To ensure that the Risk Related Premium System (RRPS) identifies higher risk institutions and appropriately assesses higher insurance premiums, the FDIC reviews, on an on-going basis, the assessment history of all failed insured depository institutions and determines whether the system is working adequately.

The Government Accountability Office reviews the methodology used to determine the contingent loss reserve annually. In 2008, the FRC will again conduct a semiannual review of the effectiveness of the contingent loss reserve methodology through an analysis of the variance between projected and any actual losses.

In 2007, FDIC systems and business procedures were developed or modified to implement the new risk-based assessment system. The FDIC issued Financial Institution Letters explaining the new methodology and procedures. FDIC staff conducted outreach activities through industry trade groups and other appropriate venues. FDIC staff reviewed systems to ensure that they were functioning properly prior to issuing the first quarterly assessment invoices. In addition, related business processes were reviewed by the FDIC’s Office of Enterprise Risk Management.

2007 Performance Results
This annual performance goal, as well as the three performance indicators and the performance targets for performance indicators #2 and #3, are unchanged from 2007. The performance targets for performance indicator #1 have been revised to reflect the substantial progress that has been made in implementing deposit insurance reform. In 2006, the FDIC increased the deposit insurance coverage limit for retirement accounts to $250,000; merged the Bank Insurance and Savings Association Insurance Funds into the new DIF; developed a new risk-based deposit insurance pricing system and established new assessment rates that were effective in 2007; established a new assessment credits system; and adopted a temporary system for any required payment of dividends from the DIF. The updated performance targets for 2008 focus on implementation and evaluation of the new deposit insurance pricing system and completion of rulemaking activities to establish a permanent dividend system.

Regarding performance indicator #2 and its associated performance target, the FDIC performed reviews in 2007, as it had in prior years, to confirm the effectiveness of its reserving methodology, and it will continue to undertake such reviews in 2008. Regarding performance indicator #3 and its associated performance target, the FDIC set the target Designated Reserve Ratio (DRR) for the DIF at 1.25 basis points for 2007 and again for 2008 and established new assessment rates for insured institutions, effective in 2007, that are designed to achieve the DRR during 2009. The Board of Directors will establish the target DRR annually, as required by law, and will consider in 2008 and future years whether changes are needed to the assessment rates it has approved. 

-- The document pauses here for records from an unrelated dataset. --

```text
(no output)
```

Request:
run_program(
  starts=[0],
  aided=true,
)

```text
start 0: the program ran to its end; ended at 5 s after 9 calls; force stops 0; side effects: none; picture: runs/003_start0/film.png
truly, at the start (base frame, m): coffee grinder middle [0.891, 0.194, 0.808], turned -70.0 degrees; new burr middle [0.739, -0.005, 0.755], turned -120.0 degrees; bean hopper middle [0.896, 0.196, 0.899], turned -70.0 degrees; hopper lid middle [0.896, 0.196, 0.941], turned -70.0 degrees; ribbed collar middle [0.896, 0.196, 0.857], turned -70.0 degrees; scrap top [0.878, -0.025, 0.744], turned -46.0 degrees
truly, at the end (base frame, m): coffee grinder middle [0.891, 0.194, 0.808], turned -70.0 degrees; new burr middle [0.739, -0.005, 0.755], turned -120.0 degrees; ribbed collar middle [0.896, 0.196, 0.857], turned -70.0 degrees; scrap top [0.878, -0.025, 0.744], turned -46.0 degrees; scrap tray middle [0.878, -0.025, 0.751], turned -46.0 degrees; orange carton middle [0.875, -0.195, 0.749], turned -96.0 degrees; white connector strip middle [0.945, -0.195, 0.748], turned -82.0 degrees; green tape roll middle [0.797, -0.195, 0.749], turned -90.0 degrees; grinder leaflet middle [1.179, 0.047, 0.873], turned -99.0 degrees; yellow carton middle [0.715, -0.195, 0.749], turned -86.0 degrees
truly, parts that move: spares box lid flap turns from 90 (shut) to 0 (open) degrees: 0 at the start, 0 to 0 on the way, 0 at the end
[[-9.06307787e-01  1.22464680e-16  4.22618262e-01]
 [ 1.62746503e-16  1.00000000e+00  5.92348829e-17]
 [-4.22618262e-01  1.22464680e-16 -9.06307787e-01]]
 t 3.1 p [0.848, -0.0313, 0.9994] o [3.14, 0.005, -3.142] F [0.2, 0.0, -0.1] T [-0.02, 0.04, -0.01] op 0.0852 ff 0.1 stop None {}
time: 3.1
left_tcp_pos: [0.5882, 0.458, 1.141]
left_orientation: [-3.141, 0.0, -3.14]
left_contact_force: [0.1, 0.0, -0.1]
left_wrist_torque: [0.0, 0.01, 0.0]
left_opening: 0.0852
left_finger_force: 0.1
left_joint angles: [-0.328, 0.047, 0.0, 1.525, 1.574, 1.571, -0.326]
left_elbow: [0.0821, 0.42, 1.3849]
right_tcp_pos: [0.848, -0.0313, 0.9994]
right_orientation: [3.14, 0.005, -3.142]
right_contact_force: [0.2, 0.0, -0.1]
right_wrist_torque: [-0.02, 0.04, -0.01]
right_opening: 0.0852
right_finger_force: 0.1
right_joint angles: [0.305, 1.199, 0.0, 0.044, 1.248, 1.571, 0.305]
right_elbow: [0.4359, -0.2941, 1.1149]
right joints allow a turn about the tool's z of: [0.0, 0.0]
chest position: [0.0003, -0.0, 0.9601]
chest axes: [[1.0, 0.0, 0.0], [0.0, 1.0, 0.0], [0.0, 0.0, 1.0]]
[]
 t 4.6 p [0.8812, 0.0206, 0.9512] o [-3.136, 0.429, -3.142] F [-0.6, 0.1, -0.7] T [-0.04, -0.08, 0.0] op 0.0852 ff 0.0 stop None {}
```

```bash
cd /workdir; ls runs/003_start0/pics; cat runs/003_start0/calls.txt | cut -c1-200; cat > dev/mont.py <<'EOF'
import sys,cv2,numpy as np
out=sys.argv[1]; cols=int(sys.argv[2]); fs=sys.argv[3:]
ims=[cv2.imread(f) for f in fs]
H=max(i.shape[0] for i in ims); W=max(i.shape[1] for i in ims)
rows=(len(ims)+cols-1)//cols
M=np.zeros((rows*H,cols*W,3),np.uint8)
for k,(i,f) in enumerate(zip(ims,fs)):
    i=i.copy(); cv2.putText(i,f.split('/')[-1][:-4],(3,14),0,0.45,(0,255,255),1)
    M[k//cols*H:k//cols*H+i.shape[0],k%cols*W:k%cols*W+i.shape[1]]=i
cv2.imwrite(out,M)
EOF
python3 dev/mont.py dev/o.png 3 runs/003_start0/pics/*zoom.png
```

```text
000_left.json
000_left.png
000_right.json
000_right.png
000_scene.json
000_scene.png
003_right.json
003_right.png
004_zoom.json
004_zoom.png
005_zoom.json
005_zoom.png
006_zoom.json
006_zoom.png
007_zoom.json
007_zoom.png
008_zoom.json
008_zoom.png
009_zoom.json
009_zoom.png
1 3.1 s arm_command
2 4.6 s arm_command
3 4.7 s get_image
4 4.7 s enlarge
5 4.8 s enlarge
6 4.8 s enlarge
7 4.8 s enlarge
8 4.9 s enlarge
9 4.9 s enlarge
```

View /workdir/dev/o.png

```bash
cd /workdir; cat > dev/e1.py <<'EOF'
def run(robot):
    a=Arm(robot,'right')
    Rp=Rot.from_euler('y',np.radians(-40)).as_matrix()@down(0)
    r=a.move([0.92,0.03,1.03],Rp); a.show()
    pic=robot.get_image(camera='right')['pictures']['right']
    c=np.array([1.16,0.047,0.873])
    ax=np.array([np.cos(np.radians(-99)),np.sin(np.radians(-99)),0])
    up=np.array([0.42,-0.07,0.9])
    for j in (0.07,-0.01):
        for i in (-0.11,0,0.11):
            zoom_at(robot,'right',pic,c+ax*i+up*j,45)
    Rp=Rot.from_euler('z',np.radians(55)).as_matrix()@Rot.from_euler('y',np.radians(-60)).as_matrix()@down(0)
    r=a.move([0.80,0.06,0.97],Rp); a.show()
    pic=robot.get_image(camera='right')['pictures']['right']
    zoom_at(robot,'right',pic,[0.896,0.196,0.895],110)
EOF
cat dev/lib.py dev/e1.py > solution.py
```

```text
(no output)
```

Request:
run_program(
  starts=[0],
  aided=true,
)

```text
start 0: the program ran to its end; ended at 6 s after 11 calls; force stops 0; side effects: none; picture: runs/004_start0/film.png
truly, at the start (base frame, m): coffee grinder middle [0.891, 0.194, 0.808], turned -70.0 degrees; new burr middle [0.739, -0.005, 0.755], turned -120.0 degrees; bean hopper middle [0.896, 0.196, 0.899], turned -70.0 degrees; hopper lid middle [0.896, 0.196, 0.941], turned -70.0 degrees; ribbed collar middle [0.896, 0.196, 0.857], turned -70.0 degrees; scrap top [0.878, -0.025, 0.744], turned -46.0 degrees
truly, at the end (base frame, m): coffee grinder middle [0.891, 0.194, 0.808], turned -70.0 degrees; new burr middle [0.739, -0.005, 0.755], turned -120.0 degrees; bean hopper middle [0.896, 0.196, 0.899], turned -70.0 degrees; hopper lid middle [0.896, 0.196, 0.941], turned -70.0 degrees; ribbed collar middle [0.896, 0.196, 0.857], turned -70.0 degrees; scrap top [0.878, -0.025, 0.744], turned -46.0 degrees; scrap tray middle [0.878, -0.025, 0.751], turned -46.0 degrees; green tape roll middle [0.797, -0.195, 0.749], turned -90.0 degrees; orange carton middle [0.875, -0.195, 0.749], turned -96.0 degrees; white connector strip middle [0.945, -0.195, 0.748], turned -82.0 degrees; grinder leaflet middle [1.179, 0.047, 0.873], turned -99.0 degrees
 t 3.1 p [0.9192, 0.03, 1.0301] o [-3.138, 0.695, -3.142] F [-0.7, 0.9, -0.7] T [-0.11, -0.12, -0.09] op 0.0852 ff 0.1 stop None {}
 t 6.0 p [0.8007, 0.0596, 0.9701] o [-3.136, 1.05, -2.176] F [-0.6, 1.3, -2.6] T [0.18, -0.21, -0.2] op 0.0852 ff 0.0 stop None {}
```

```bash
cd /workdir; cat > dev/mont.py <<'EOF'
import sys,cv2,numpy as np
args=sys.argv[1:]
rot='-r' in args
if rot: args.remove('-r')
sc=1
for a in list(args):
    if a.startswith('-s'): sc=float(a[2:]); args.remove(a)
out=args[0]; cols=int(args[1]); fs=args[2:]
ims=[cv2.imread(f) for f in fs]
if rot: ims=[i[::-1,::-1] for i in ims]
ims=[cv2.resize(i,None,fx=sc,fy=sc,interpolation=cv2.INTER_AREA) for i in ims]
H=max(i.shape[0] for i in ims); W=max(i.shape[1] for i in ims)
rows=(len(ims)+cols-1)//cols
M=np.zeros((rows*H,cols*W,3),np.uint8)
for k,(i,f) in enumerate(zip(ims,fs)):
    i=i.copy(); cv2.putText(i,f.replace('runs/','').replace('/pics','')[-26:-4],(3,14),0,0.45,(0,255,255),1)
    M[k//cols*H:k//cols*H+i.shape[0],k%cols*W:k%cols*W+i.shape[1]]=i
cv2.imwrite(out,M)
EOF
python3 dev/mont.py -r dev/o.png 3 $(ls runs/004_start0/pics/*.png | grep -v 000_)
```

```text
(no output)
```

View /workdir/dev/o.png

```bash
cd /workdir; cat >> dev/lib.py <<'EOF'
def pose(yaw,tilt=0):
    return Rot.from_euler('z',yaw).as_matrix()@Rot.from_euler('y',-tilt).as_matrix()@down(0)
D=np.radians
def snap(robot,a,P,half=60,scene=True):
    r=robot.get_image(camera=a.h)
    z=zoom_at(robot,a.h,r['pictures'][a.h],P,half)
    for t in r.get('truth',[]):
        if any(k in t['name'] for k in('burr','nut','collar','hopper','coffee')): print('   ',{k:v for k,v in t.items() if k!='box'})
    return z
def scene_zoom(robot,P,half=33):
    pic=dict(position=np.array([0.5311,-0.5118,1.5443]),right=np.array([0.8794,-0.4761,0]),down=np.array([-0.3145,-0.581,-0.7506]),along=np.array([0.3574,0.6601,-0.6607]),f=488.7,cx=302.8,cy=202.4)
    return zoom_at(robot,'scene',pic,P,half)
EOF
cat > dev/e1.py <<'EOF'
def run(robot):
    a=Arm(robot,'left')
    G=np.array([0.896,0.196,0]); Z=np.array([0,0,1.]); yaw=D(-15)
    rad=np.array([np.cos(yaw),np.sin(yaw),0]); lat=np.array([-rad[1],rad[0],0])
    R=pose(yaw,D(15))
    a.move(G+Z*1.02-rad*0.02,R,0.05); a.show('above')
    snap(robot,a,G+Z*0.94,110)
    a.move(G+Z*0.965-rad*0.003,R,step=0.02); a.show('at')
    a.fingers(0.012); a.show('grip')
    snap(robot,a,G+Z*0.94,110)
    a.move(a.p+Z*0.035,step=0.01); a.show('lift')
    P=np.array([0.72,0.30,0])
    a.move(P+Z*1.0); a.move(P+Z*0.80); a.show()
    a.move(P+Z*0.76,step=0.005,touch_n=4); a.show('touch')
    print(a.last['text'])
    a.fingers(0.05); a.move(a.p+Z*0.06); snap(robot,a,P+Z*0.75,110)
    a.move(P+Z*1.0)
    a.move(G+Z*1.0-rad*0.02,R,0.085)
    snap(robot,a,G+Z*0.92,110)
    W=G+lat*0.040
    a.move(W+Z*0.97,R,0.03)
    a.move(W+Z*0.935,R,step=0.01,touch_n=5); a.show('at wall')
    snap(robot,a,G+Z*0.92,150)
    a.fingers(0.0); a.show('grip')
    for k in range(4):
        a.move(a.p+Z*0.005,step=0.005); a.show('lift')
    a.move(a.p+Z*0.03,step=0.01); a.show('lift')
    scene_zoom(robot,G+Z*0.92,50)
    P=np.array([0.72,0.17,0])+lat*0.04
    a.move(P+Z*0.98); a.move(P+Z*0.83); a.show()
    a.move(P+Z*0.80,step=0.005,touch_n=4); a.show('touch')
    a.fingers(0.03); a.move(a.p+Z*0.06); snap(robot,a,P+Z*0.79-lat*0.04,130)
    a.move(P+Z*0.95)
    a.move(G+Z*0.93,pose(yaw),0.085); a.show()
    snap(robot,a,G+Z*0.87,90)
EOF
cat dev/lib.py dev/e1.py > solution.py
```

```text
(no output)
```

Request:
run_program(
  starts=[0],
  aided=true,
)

Annual Performance Goal 1.3-2
Provide educational information to insured depository institutions and their customers to help them understand the rules for determining the amount of insurance coverage on deposit accounts.

Indicator and Targets

  1. Timeliness of responses to insurance coverage inquiries
    • Respond to 90 percent of inquiries from consumers and bankers about FDIC deposit insurance coverage within time frames established by policy.
  1. Educational initiatives and outreach events for consumers and bankers
    • Conduct at least three sets of the Deposit Insurance Seminar Series for bankers.
    • Assess the feasibility of (and, if feasible, define the requirements for) a consolidated Electronic Deposit Insurance Estimator (EDIE) application for bankers and consumers (to be developed in 2009).
    • Conduct outreach events and activities to support a deposit insurance education program that features an FDIC 75th anniversary theme.

Means and Strategies

    Operational Processes (initiatives and strategies):
    The FDIC uses a variety of means to educate insured financial institutions and depositors about FDIC deposit insurance coverage. In addition to conducting seminars for bank employees, the FDIC encourages the dissemination of educational information through the banking industry and the media. The FDIC updated its various deposit insurance educational tools and publications in 2006/2007 to reflect changes made as part of deposit insurance reform. The FDIC works with insured financial institutions to encourage them to use these tools and to make the FDIC’s publications available to bank employees and customers. The FDIC also operates a toll-free call center (877-ASK-FDIC) staffed by deposit insurance specialists, maintains educational resources on the FDIC’s website (www.FDIC.gov), publishes articles on insurance coverage rules in FDIC Consumer News (a quarterly newsletter for consumers published by the FDIC), and works to raise awareness about deposit insurance coverage through the national and regional news media..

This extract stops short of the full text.